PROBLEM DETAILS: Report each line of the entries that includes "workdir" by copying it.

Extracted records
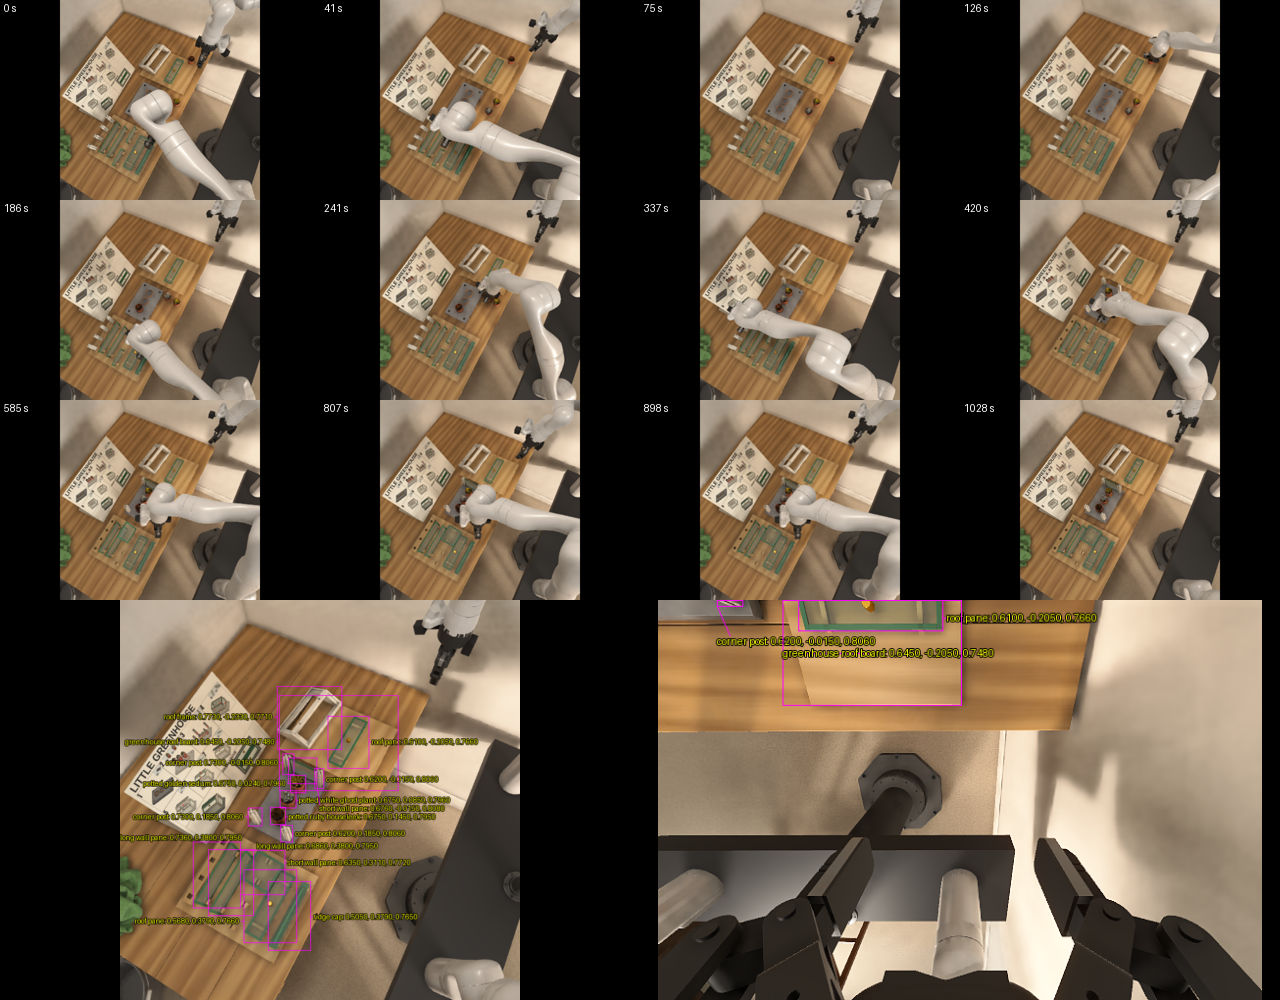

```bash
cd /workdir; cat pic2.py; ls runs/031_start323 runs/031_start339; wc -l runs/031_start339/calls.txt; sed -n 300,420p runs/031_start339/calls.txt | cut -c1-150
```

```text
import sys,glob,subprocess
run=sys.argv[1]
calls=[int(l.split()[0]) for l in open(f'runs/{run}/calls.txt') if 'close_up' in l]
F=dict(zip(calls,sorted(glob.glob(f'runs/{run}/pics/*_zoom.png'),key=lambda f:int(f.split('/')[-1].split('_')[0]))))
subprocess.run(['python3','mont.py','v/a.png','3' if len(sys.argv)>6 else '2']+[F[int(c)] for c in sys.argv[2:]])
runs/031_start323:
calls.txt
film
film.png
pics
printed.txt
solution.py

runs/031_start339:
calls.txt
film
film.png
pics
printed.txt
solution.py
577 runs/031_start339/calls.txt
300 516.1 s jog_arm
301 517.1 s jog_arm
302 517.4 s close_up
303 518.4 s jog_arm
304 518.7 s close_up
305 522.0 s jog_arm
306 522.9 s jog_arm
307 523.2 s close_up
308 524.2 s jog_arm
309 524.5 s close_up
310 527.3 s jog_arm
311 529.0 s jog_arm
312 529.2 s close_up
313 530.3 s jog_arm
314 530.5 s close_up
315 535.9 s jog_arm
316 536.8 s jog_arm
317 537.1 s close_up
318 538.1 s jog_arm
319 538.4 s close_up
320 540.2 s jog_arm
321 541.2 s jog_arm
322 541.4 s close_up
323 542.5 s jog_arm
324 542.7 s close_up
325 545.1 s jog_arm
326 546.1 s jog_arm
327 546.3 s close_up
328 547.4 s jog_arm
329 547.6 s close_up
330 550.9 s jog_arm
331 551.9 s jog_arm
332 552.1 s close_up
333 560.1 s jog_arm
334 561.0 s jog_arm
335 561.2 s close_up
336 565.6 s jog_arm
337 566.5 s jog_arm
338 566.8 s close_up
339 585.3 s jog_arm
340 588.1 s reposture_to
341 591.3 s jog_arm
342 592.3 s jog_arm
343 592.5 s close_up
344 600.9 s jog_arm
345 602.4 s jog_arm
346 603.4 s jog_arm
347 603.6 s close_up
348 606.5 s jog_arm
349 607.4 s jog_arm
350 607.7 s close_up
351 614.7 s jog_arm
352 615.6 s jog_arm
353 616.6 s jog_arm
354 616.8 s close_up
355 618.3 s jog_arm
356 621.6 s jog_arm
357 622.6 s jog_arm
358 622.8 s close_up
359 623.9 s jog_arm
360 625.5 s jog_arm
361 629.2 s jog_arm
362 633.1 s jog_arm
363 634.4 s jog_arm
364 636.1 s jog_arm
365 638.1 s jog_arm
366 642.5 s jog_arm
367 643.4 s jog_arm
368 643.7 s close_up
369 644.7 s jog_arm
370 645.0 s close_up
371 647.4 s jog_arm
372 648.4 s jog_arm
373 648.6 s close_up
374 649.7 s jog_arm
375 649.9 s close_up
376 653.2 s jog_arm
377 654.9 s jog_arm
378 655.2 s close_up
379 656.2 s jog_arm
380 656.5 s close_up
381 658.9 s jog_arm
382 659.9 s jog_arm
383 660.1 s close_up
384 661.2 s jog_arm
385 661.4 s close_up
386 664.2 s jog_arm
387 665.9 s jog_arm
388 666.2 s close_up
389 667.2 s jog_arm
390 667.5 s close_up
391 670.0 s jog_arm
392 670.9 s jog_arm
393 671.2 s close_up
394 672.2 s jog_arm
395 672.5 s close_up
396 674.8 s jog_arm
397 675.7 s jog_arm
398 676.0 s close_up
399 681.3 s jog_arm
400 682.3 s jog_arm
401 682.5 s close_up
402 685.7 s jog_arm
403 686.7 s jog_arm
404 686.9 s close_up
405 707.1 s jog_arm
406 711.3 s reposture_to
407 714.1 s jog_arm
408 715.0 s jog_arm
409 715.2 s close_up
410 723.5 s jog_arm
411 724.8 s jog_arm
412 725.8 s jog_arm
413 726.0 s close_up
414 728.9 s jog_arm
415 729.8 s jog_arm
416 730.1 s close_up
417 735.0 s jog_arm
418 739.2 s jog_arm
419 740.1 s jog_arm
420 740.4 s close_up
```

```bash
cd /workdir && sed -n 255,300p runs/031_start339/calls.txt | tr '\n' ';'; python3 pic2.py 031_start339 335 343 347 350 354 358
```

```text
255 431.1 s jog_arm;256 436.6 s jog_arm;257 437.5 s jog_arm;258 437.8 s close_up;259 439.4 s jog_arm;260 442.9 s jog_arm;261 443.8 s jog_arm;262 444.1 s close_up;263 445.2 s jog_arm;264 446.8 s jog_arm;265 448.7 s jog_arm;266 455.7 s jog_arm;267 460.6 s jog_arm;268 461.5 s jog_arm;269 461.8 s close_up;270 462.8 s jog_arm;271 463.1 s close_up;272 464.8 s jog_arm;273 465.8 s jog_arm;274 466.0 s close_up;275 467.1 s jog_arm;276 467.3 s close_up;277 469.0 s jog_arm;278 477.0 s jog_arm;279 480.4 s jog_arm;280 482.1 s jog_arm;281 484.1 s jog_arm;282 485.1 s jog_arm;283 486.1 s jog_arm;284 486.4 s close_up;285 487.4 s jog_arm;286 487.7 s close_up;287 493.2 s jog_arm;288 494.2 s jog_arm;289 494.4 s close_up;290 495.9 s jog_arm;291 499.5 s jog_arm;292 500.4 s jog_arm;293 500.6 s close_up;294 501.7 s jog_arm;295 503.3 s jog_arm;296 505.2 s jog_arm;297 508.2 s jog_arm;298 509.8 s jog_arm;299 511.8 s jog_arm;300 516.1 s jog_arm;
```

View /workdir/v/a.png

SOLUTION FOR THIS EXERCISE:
cd /workdir; cat pic2.py; ls runs/031_start323 runs/031_start339; wc -l runs/031_start339/calls.txt; sed -n 300,420p runs/031_start339/calls.txt | cut -c1-150
cd /workdir && sed -n 255,300p runs/031_start339/calls.txt | tr '\n' ';'; python3 pic2.py 031_start339 335 343 347 350 354 358
View /workdir/v/a.png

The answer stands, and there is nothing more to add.